Friday, January 25, 2019

Strolling by the Farm: Barbara Shermund and Peter Arno

Cartoonists Peter Arno and Barbara Shermund occasionally found themselves covering more or less the same territory. After the Second World War women gradually started wearing bikinis to the beach and adopting more revealing two-piece summer outfits. It must have been second nature for cartoonists to wonder how such daringly sophisticated summer wear would be greeted down on the farm.

This time it is Shermund who got there first. Her cover for the April 1948 Esquire contrasts not only the rural shepherd with the fashionable woman, it also juxtaposes the older male and the younger female generation. The typical young male Esquire reader would have had no trouble imagining the old man's reaction to the attractive woman walking by even if it weren't so obviously delineated on his face.

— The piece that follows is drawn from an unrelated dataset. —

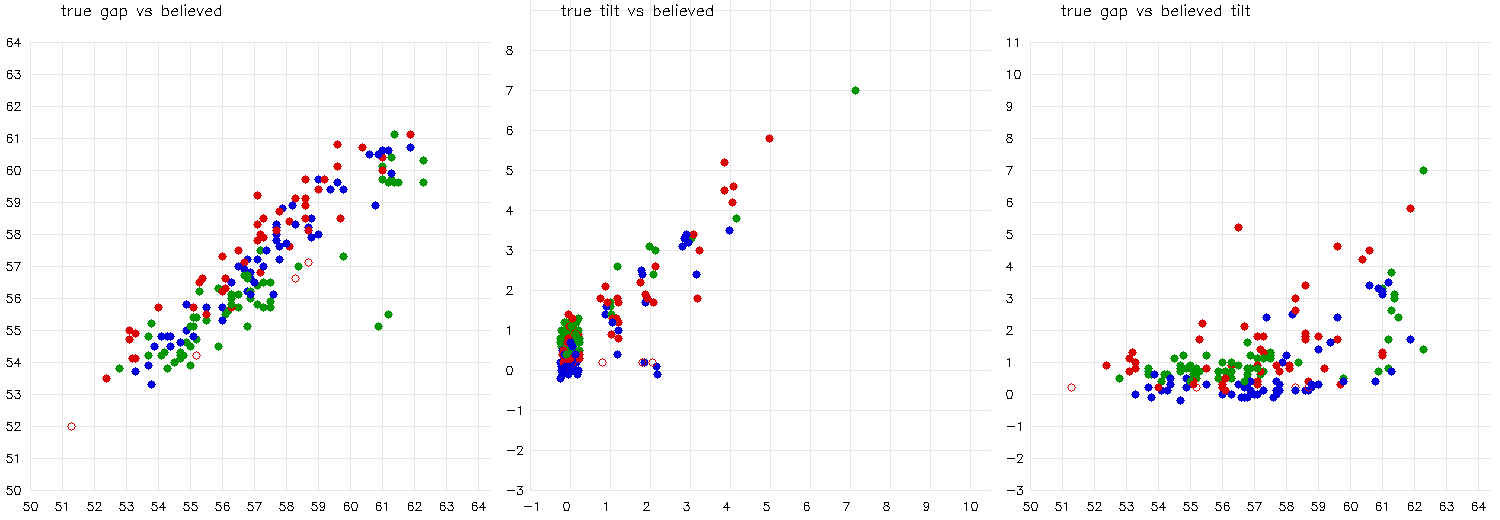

Given the prominence of Esquire's monthly covers, it would be hard to argue that Arno hadn't seen Shermund's cover illustration. Arno's editors at the New Yorker likely must have seen it as well. Arno's New Yorker cover appeared a little more than four years after Shermund's. He doubles down on the passing women but he also backs off a bit, losing the one-on-one intimacy of Shermund's encounter. The three figures seen here are not so much individual personalities as conventionalized types. The farmer is younger than Shermund's, to be sure, but it is his unexpected behavior rather than his wide-eyed smile that makes this gag memorable.

Peter Arno
The New Yorker, August 2, 1952

Amanda Gormley, Barbara Shermund's niece, responds:

In Shermund’s piece the female, strikingly reminiscent to a later photo of Marilyn Monroe, walks independently alone past all manner of living things that stop to take her in. Even the squirrel has stopped chewing on his nut.
In Arno’s cover, the male is the more central figure, clueless to his wandering thresher and the accumulating steam cloud overhead. 
Shermund’s female “owns it” while Arno’s male “is owned.” 
Two very different voices.

Note:  "Tell Me a Story Where the Bad Girl Wins: The Life and Art of Barbara Shermund" is now on view at the Billy Ireland Cartoon Library & Museum. It will remain on exhibit through March 31, 2019.

Instagram posts hashtagged #peterarno may be seen here.

Posts on Instagram with the hashtag #barbarashermund may be reviewed here.

Back in 2011 my very first post on Peter Arno was about the sale of the original cover art seen here. I have since written more than one hundred posts about the artist.